Jesse brought the twig back to the car and handed it to her with a flourish. “My lady.”
She lifted it to her nose, but nothing happened. “Mmm.” She focused on the row of trees at the curb and pointed. “Look at how the houses are set up off the street. It’s perfect.” All of the houses seemed old and well maintained. They were two-storied and clapboard on the outside and had a cottage feel to them. “I feel as though I’ve just entered Mayberry.” She raised her hands in the air. “I can’t believe I own my own home! Well, and a mortgage too, but I own my own home, Jesse!”
He grinned. “Tell me how excited you are after you shovel the driveway the first time.”
“I can afford to be independent here. Maybe that’s why Mark walked out on me. I didn’t need him, but I was too swoony to see it. He did me a favor.” The way she felt around Jesse only highlighted what had been wrong in her relationship with Mark. She’d never felt at ease with him but always as though she had something more to aspire to.
“Swoo
ny, huh? Gibraltar didn’t need him either.” Jesse smirked.
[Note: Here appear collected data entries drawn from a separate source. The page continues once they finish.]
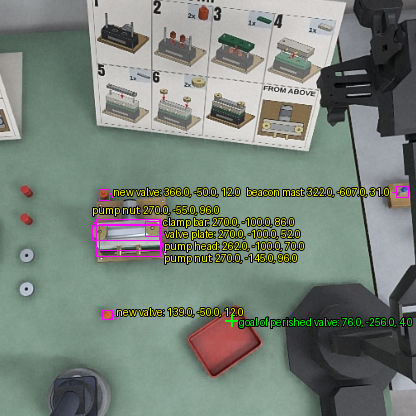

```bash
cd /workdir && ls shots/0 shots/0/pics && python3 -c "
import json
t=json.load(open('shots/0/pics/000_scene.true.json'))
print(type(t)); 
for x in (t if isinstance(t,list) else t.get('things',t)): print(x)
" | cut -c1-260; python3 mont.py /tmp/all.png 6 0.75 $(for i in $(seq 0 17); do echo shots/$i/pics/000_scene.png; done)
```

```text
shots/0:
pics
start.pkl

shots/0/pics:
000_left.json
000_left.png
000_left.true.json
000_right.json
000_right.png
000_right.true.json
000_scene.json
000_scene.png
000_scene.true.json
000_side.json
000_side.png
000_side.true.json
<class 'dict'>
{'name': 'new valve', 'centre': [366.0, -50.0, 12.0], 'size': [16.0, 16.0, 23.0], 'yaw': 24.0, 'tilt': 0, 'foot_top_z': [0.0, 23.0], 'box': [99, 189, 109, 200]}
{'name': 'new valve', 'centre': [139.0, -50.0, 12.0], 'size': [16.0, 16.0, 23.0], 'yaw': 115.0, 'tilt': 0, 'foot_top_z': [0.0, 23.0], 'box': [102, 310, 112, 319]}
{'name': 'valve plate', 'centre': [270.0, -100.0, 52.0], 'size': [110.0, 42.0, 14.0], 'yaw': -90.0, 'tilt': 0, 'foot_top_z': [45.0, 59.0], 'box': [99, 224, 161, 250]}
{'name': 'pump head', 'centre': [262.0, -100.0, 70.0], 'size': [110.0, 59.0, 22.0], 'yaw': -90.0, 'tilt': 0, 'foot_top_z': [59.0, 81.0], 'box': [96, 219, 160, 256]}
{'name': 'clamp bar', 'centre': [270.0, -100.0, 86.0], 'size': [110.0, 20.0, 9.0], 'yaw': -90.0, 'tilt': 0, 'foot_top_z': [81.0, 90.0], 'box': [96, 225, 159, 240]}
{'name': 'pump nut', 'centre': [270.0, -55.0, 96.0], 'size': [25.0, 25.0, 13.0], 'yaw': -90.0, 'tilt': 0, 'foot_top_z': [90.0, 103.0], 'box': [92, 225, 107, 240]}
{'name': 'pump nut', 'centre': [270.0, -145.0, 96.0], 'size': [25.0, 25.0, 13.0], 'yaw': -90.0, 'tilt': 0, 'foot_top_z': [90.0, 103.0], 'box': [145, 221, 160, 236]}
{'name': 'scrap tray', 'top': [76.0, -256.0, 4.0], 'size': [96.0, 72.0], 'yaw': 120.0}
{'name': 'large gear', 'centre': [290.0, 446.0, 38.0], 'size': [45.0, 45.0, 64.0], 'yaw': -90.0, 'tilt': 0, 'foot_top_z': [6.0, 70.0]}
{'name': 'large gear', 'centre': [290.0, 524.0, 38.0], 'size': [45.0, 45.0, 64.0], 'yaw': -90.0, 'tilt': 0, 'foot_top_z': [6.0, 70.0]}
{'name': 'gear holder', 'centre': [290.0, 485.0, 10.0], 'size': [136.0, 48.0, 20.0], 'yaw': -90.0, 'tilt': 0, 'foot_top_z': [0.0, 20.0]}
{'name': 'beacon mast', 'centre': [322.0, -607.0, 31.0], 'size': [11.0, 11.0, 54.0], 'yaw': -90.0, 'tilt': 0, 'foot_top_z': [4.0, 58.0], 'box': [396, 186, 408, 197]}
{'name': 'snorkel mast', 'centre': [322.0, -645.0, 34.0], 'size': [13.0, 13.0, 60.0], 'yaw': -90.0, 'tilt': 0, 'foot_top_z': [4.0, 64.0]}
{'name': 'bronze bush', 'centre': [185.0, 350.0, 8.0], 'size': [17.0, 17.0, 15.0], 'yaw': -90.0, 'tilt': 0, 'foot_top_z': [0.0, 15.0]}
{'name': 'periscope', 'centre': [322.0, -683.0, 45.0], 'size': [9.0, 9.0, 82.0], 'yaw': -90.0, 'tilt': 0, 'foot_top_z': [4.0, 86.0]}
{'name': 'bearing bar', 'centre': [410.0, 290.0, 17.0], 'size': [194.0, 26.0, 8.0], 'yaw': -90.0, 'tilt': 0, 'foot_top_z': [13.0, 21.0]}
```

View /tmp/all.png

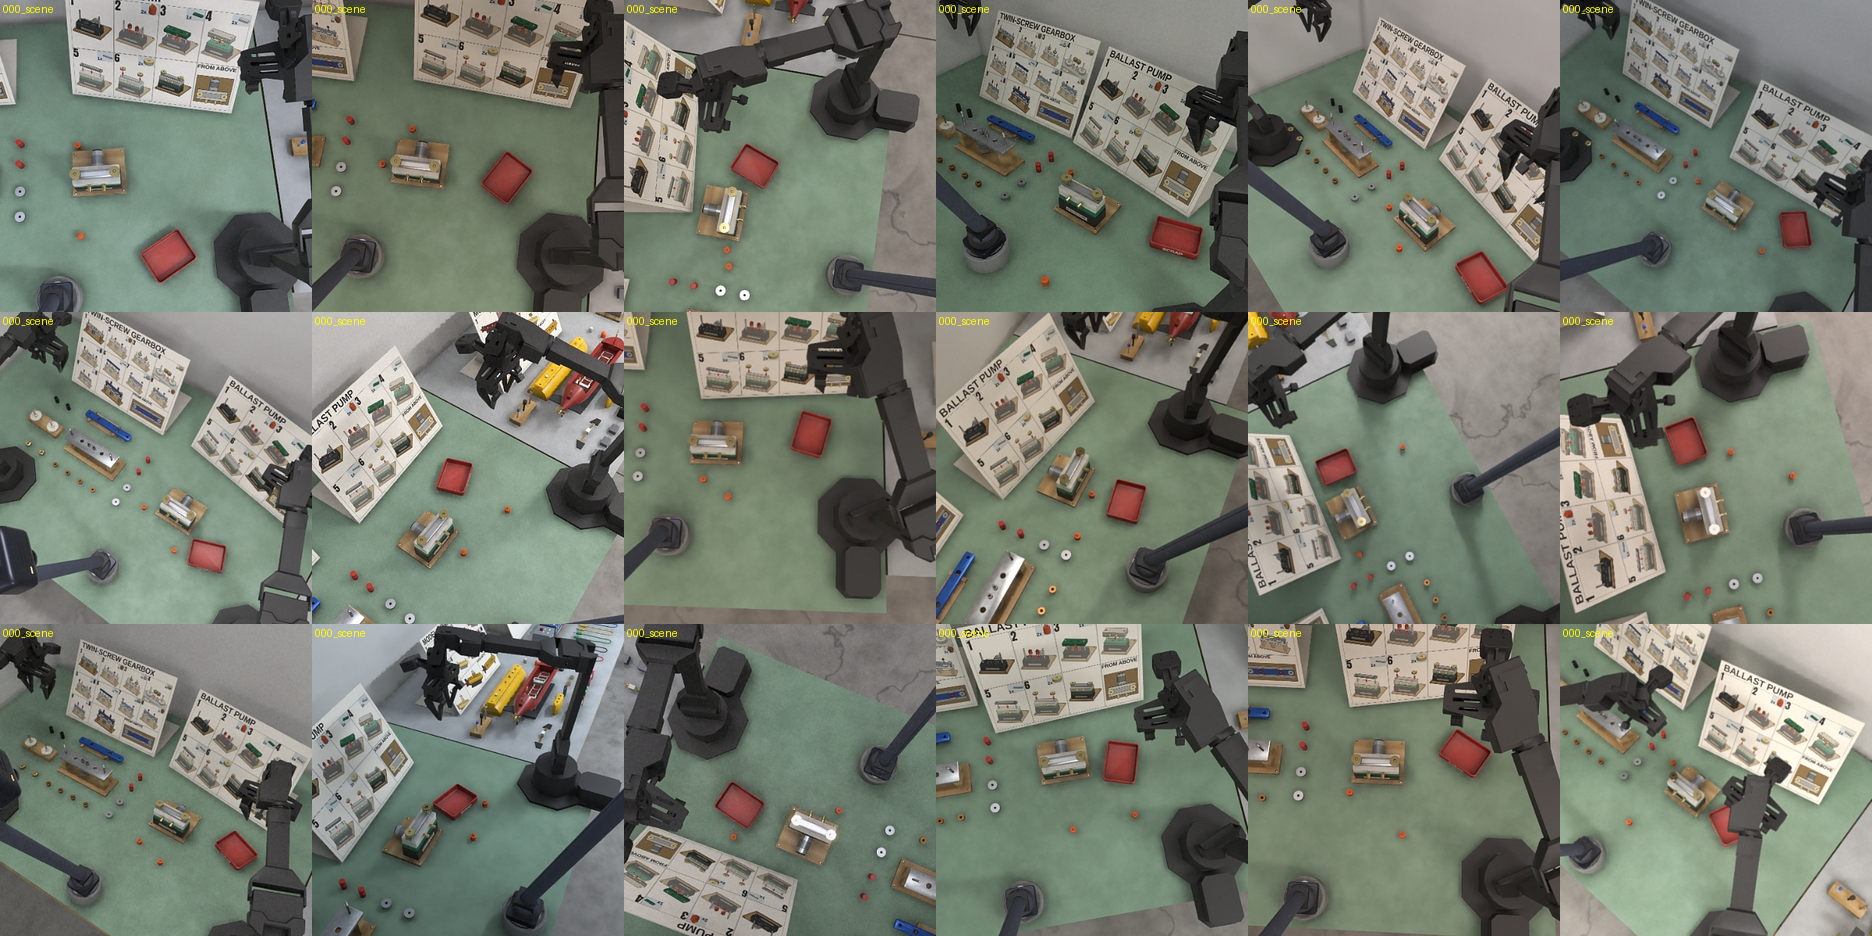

“The address is 2250. Oh, Jesse, it’s that white one there!” Her mood dropped as he rolled into the cracked asphalt driveway and she got a closer look. “That’s it?” She suddenly wanted to shoot her bow. Preferably straight into the house.
The roof was missing a few shingles and bowed slightly in the middle, like a slightly over-loved sofa. The garage stood separate from the house with its door askew. The regular door to the house hung on its hinges in an unnatural way, and she turned her head to get some perspective. She tried to remain upbeat. “I’m sure it has great bones.”
“Yeah. It’s the best neighborhood.”
“Is it just me, or is the state of the foundation a bit wonky?”
“I’m sure it’s just our perspective. Let’s go see it.”
But Daphne was just sitting, staring wide-eyed at the For Sale sign. It had AS IS written across it like a bad beauty pageant sash.
“It’s like it reads Miss Congeniality,” she murmured. Her hands were moving strangely in her lap, as though she was knitting with invisible needles.
“What are you doing?”
“Oh. I knit when I’m nervous. I don’t really knit much anymore, but my hands still go into action when I’m nervous.”
He stared at her as though he couldn’t believe she could get any stranger.
“I know,” she said. “I’m a knitting, bow shooting, human bloodhound. You were expecting normal?”
Jesse laughed and got out of the car. He came around and opened the car door for her and held out his hand. She felt his touch like an electrical pulse to her system. She looked to him, and he pulled his gaze away immediately.
“It’s absolutely the best neighborhood,” he said, sounding like a used-car salesman. “Let’s go see these great bones, shall we?”
The change in his tone completely shut down the sense of intimacy they’d established in the car, and to Daphne it felt like a stinging rejection. Suddenly she just wanted to be alone. She’d been stupid to think that she was ready for even a working friendship with a man.